Герт ревел, словно медведь. Его голос смешивался с писклявыми оправданиями Эллы, которая продолжала уверять, что они с Бастианом просто знакомые. Ойген выплюнул какое-то русское ругательство – я не разобрал, размахнулся и ударил Герта в челюсть с такой силой, что голова Майера дернулась в бок. Он замер на несколько секунд, потому что явно не ожидал удара, и Ойген этим воспользовался. Он ударил снова, но на этот раз по ребрам. Герт шумно выдохнул, схватился за бок, лицо у него раскраснелось. Он попытался ударить Ойгена в ответ, но тот шустро увернулся, схватил Герта за шею и подставил ему подножку. В следующую секунду Майер рухнул на траву, а Ойген сел ему на ноги, придавливая к земле всем своим весом.

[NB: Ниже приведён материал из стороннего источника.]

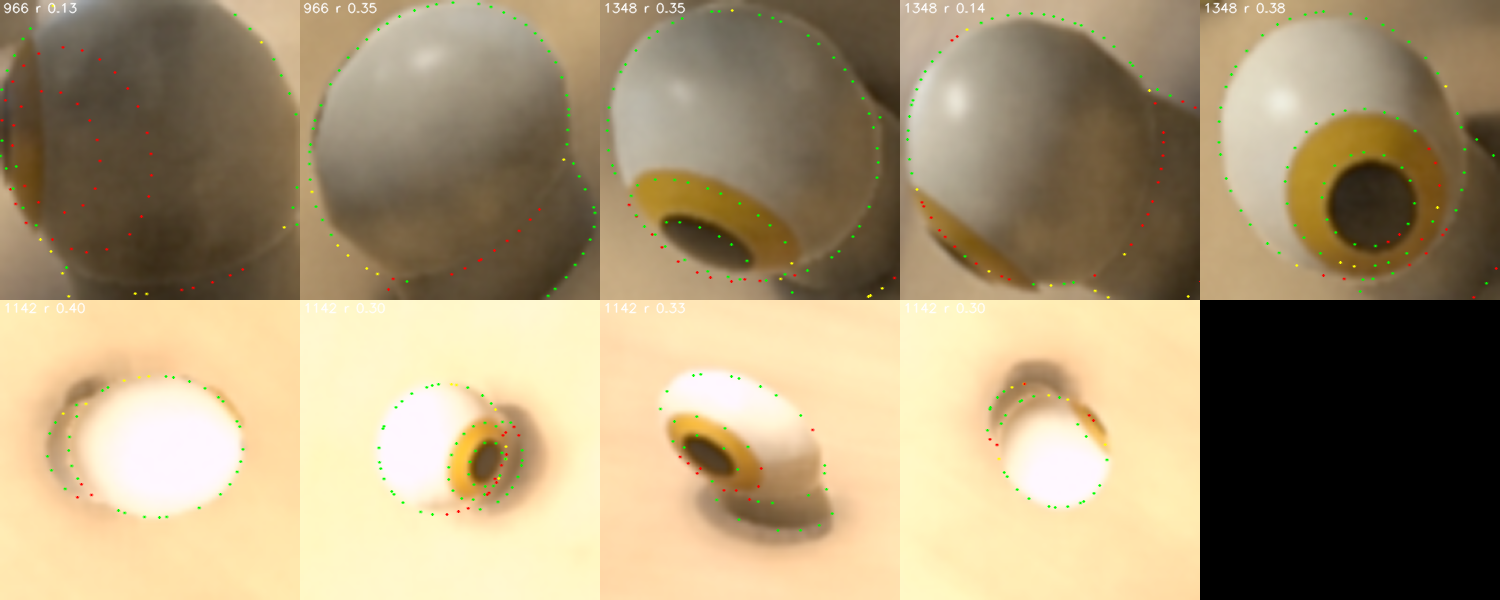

Все произошло так быстро – никто не успел ничего сказать или сделать. Ойген полез рукой в карман толстовки, и я сразу догадался, что он собрался сделать.

– Ойген, не надо!

Я подбежал к нему, но было уже поздно, потому что он выхватил пистолет, с которым мы обычно упражнялись в лесу. В моей голове лихорадочно стучало. Какого черта? Какого черта? Какого черта у него с собой оружие? Обычно Ойген не выносил его дальше дома или леса.

– Кто теперь сукин сын, а? Скажи: «я грязный сукин сын», – шипел Ойген, приставив ствол ко лбу Герта.

Майер смотрел на него широко раскрытыми глазами. Элла оцепенела, приложив ладони ко рту. Бастиан нервозно переводил взгляд с Ойгена на меня. Я весь вспотел, меня мелко трясло, я пытался сообразить, как прекратить все это.

– Он наверняка не заряжен, – прохрипел Герт.

– Хочешь проверить, ублюдок?

Ойген крепче сжал рукоятку, его палец лежал на спусковом крючке.

– Говори.

– Я… сукин сын.

– Что-что? Ты кое-что забыл.

Герт зажмурился и сказал громче:

– Я грязный сукин сын.

– Если ты хоть кому-нибудь скажешь о том, что здесь произошло, то я отстрелю тебе яйца, понял?